A Phase I/II Clinical Trial of LBL-034 in Patients With Relapsed Refractory Multiple Myeloma

Overview

This is a single-arm, open-label, multicenter, dose-escalation, and dose-expansion phase I/II clinical study to evaluate the safety, tolerability, pharmacokinetics, immunogenicity, and efficacy of LBL-034 in patients with Relapsed/Refractory Multiple Myeloma (R/R MM).

Description

A multicenter, open-label, phase I/II clinical study to evaluate the safety, tolerability, pharmacokinetics, and efficacy of LBL-034 in patients with relapsed/refractory multiple myeloma.

This trial includes two parts: phase I and phase IIa study.

The dose escalation and dose expansion studies for LBL-034 will be conducted in the phase I study to evaluate safety, tolerability and determine RP2D.

The efficacy of LBL-034 in the treatment of R/R MM and R/R leukaemia plasmacytic (plasma cell leukemia, PCL) will be evaluated in Phase IIa study.Phase IIa clinical study will be conducted after obtaining the RP2D.Determine the specific dosing regimen in Phase IIa based on the safety, PK and other data from Phase I clinical studies.Phase IIa clinical study includes 4 cohorts.This trial requires collection of biological samples from all subjects for relevant testing.

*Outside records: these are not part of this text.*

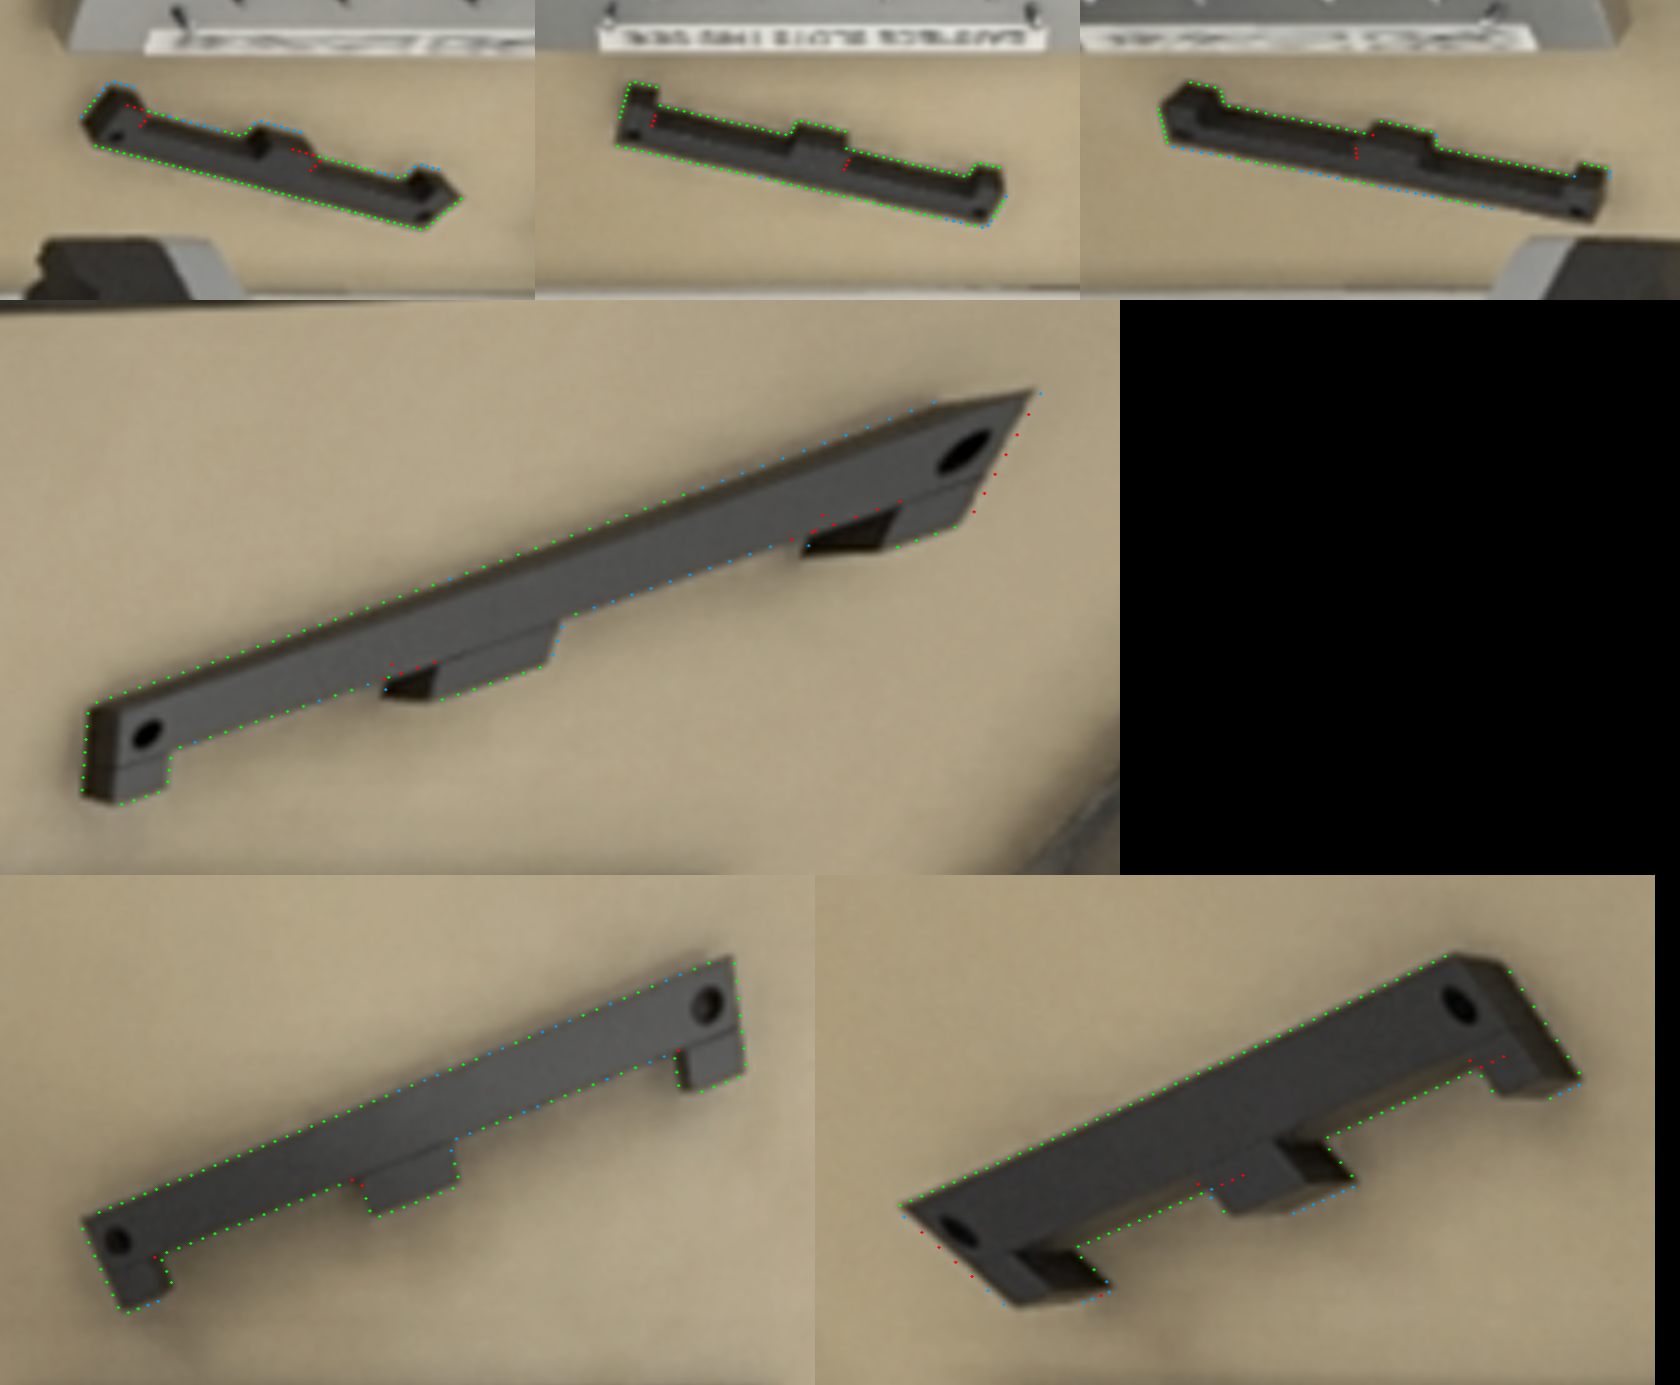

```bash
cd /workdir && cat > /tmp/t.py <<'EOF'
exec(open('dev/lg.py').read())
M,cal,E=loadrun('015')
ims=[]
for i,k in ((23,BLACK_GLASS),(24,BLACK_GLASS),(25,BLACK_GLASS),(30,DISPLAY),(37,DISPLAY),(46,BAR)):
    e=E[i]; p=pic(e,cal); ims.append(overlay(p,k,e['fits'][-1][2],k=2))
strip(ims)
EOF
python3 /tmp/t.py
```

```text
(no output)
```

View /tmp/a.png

This clinical trial will enroll 342 patients in Phase I and Phase IIa studies.

Eligibility

Inclusion Criteria:

1. Agree to follow the trial treatment regimen and visit schedule, voluntarily enroll in the study, and sign the written informed consent form;
2. Age ≥ 18 years at the time of signing the informed consent;
3. Eastern Cooperative Oncology Group (ECOG) Performance Status Scale≤ 1；
4. Documentation of initial diagnosis of multiple myeloma according to IMWG diagnostic criteria；
5. Have a life expectancy of at least 12 weeks；
6. Fertile men and women of childbearing age are willing to take effective contraceptive measures (including abstinence, intrauterine devices, hormonal contraception, and correct use of condoms) from the signing of the informed consent form to 6 months after the last dose of the investigational drug; women of childbearing age include premenopausal women and women who had menopause less than two years ago. Blood pregnancy test results must be negative for women of childbearing age within 7 days prior to the initial dose of the investigational drug.

Exclusion Criteria:

1. Subjects who underwent major organ surgery (excluding needle biopsy) or significant trauma within 4 weeks prior to the initial use of the investigational drug,or require elective surgery during the trial period;
2. Use of immunomodulatory drugs within 14 days prior to the initial use of the investigational drug, including but not limited to thymosin, interleukin-2, and interferon；
3. Systemic use of corticosteroids or other immunosuppressants within 14 days prior to the initial use of the investigational drug;The following conditions are excluded: Treatment with topical, ocular, intra-articular, intranasal, and inhaled corticosteroids; short-term use of glucocorticoids for preventive therapy (e.g., to prevent contrast allergy);
4. Patients with active hepatitis B or C；
5. Subjects with an active infection that currently requires intravenous anti infective therapy;
6. The patient has a Medical history of immunodeficiency, including HIV antibody positive;
7. Women during pregnancy or lactation;
8. The investigator believes that the subject has other conditions that may affect compliance or are not suitable for participating in this study.